Places associated with Agatha Christie
Agatha Christie and her husband are buried at St. Mary's Church, Cholsey, Oxfordshire.

In a sense, Christie is buried in deepest Miss Marple territory. Even the church name evokes St. Mary Mead, the town associated with Miss Marple. It is where she attended church.
A mile or two north of Cholsey is the town of Wallingford, where the Christies had their main house, Winterbrook House, from 1934 until her death in 1976. It is still a private house - shown below. The River Thames is behind the camera, across a field.

Neither Wallingford nor Cholsey feels like St. Mary Mead.
Greenway House in Devon is 30 minutes drive from Torquay on the River Dart estuary and it was the Christies' holiday home. It is open to the public. It inspired a number of her mysteries, including Five Little Pigs and Dead Man's Folly.
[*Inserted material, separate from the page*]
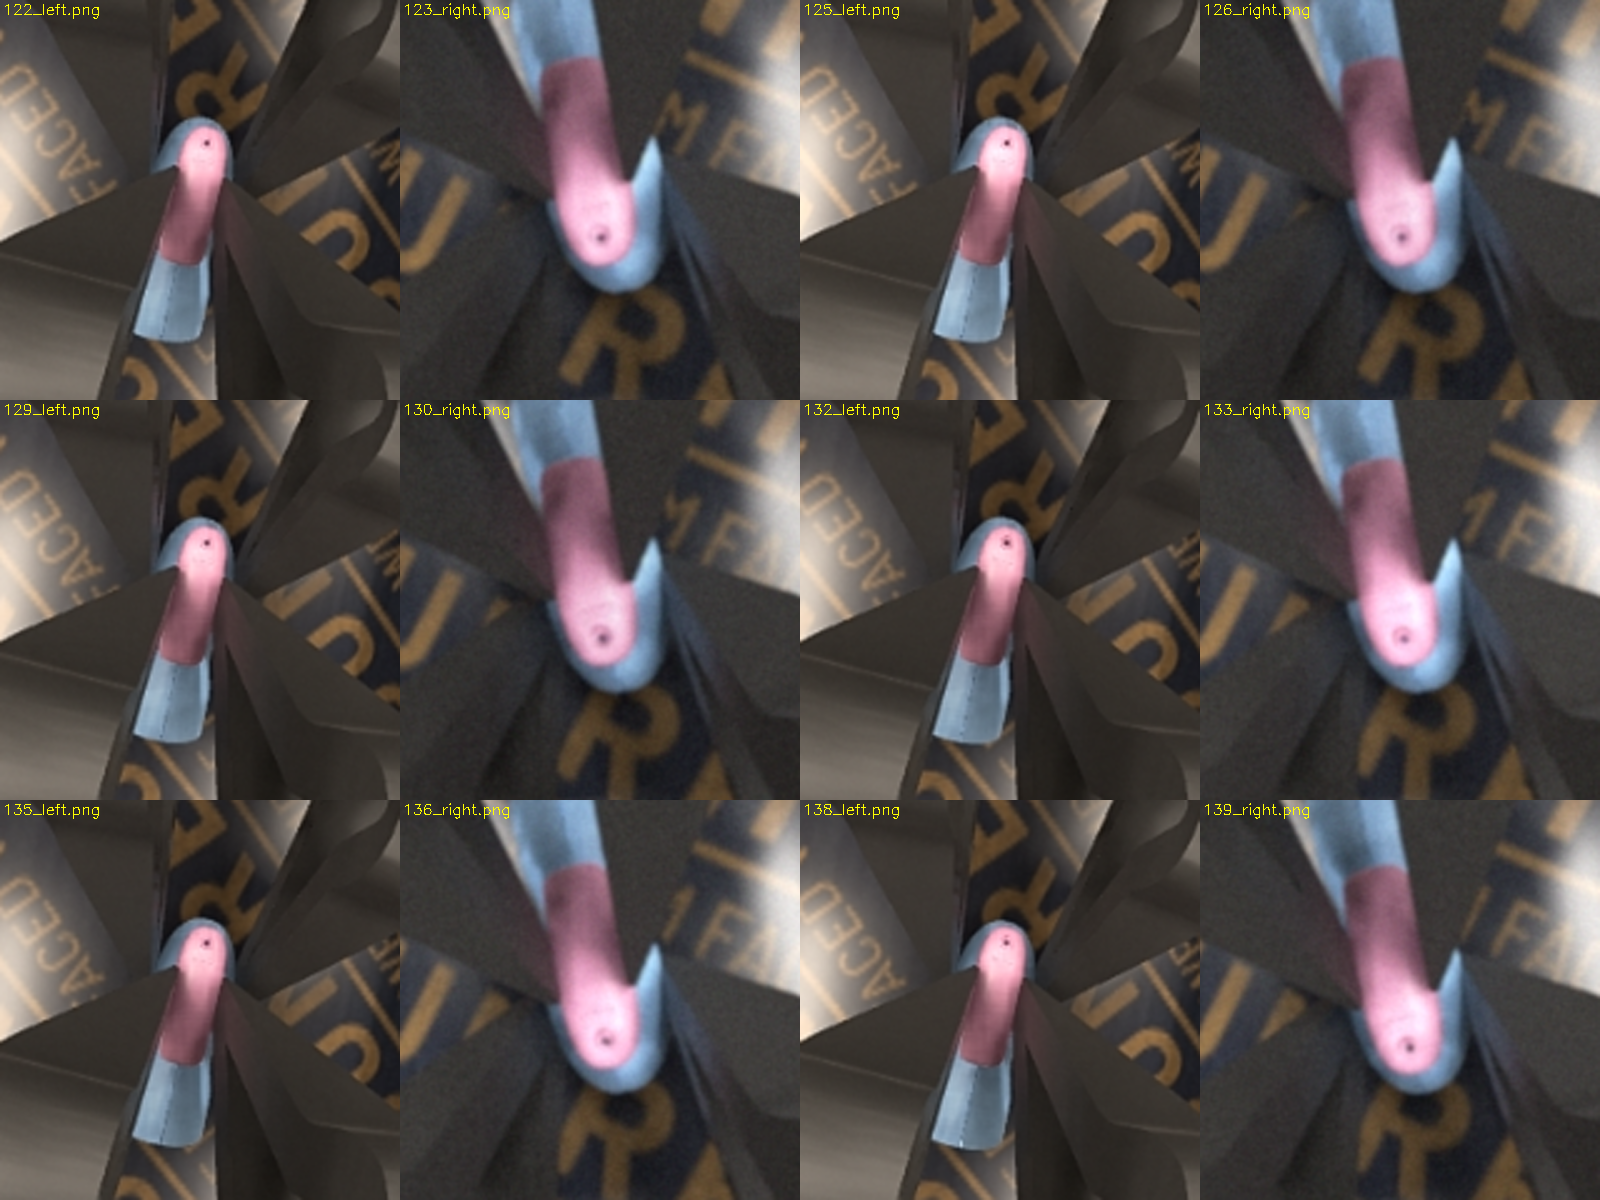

Christie was born in Torquay, which may account for why Christie and her husband Max Mallowan bought the house in 1938. She still owned her original family house Ashfield which is actually in Torquay, but she sold it in 1940 and in 1962 it was demolished.
The Christies also owned 6 houses in London, mostly as investments (she became very rich in the 1930's). She did live at 58 Sheffield Terrace in Holland Park/Kensington from 1934 to 1941, where she wrote 16 novels, including Death on the Nile and Murder in Mesopotamia.